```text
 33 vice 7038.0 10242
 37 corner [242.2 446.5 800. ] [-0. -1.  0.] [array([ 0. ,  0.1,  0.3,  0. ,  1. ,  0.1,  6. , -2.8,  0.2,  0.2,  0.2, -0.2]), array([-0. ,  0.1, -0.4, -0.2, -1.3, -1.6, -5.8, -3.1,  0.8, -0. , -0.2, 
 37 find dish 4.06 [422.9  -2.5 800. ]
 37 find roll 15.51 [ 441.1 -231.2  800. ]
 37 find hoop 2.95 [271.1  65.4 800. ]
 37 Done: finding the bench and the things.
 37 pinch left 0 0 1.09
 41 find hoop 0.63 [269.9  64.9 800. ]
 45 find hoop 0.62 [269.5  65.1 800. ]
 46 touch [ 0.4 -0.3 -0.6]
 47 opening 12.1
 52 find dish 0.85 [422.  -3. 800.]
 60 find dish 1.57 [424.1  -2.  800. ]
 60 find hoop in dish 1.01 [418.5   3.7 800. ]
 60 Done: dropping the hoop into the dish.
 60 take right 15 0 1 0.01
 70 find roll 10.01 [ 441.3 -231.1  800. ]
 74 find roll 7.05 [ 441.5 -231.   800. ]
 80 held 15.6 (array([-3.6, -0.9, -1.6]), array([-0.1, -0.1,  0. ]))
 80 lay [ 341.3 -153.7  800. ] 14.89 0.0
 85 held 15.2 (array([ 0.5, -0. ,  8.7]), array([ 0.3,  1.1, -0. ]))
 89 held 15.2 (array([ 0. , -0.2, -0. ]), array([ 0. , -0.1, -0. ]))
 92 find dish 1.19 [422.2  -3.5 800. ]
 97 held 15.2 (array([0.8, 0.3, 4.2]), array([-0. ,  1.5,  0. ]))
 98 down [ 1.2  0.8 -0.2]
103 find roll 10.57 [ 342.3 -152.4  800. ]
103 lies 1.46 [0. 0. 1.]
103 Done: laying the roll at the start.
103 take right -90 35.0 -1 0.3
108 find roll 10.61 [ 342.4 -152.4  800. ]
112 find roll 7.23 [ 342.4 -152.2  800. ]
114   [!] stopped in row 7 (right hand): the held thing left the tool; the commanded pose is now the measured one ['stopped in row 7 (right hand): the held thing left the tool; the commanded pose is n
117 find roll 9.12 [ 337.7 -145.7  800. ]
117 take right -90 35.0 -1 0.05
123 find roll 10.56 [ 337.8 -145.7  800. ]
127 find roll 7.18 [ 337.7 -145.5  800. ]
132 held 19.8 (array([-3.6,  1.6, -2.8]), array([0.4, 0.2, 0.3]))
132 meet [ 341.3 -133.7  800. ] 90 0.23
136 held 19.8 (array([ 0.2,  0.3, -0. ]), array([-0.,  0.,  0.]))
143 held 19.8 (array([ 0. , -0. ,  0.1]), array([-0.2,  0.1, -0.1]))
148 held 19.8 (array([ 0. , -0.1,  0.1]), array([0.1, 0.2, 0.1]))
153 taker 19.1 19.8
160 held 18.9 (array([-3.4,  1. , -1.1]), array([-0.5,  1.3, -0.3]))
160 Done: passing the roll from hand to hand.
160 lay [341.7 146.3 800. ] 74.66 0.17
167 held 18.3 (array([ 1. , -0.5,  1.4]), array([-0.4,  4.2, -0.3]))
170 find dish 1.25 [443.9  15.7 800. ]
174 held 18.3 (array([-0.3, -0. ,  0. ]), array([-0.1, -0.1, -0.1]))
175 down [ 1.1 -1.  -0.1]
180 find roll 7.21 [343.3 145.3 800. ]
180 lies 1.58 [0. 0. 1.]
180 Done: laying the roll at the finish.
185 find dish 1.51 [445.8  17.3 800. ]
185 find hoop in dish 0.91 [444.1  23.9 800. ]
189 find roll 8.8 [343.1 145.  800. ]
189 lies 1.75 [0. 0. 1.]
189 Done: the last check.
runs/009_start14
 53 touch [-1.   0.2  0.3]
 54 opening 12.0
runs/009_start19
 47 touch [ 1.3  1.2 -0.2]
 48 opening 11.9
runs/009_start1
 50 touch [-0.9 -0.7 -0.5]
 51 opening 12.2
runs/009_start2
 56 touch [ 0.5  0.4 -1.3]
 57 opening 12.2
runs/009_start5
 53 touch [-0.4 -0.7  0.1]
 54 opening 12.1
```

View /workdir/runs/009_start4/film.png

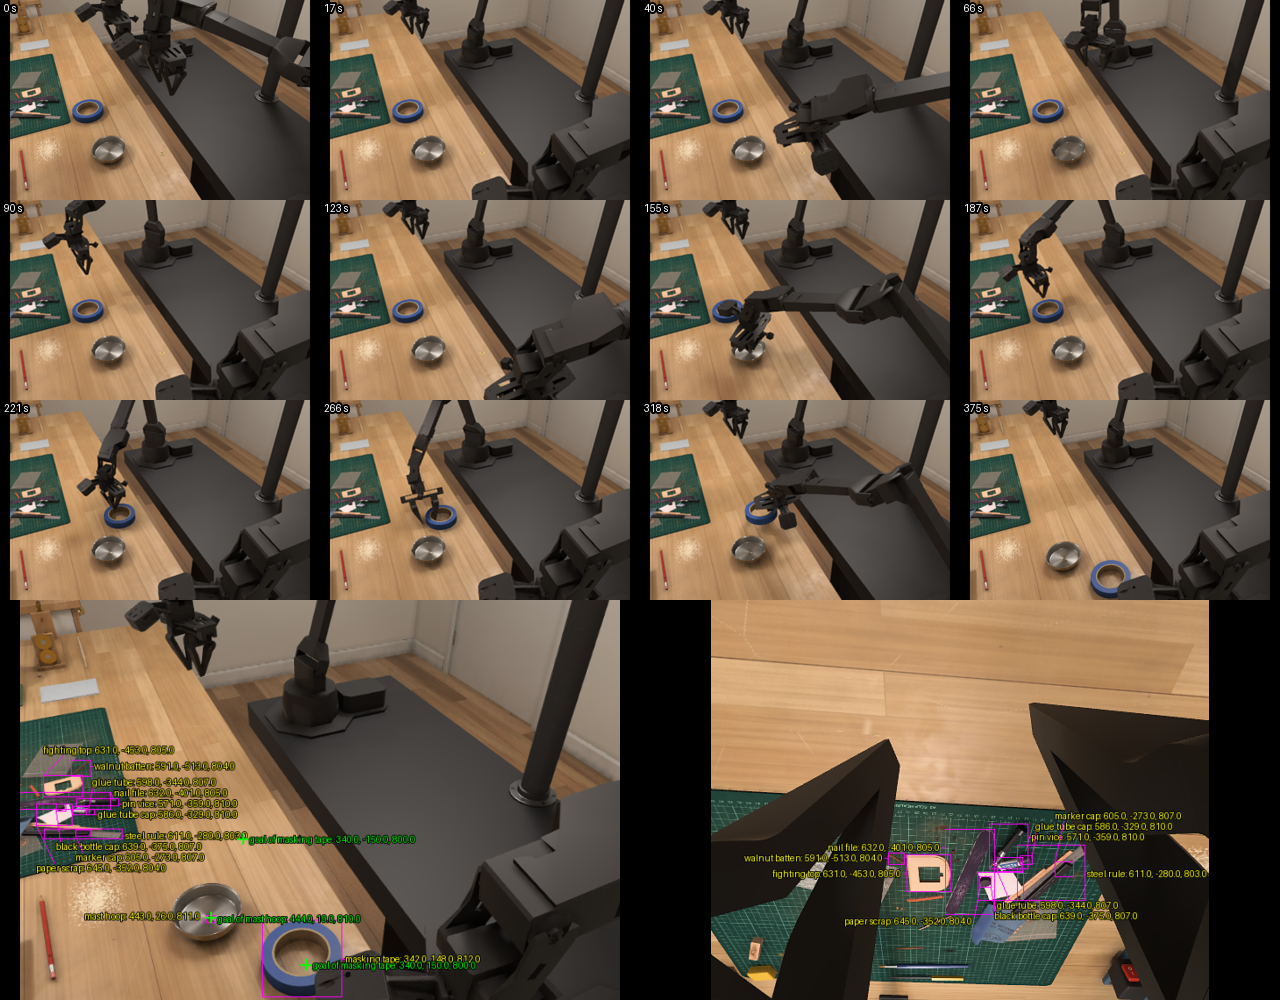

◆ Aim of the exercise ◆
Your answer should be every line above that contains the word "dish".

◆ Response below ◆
 37 find dish 4.06 [422.9  -2.5 800. ]
 52 find dish 0.85 [422.  -3. 800.]
 60 find dish 1.57 [424.1  -2.  800. ]
 60 find hoop in dish 1.01 [418.5   3.7 800. ]
 60 Done: dropping the hoop into the dish.
 92 find dish 1.19 [422.2  -3.5 800. ]
170 find dish 1.25 [443.9  15.7 800. ]
185 find dish 1.51 [445.8  17.3 800. ]
185 find hoop in dish 0.91 [444.1  23.9 800. ]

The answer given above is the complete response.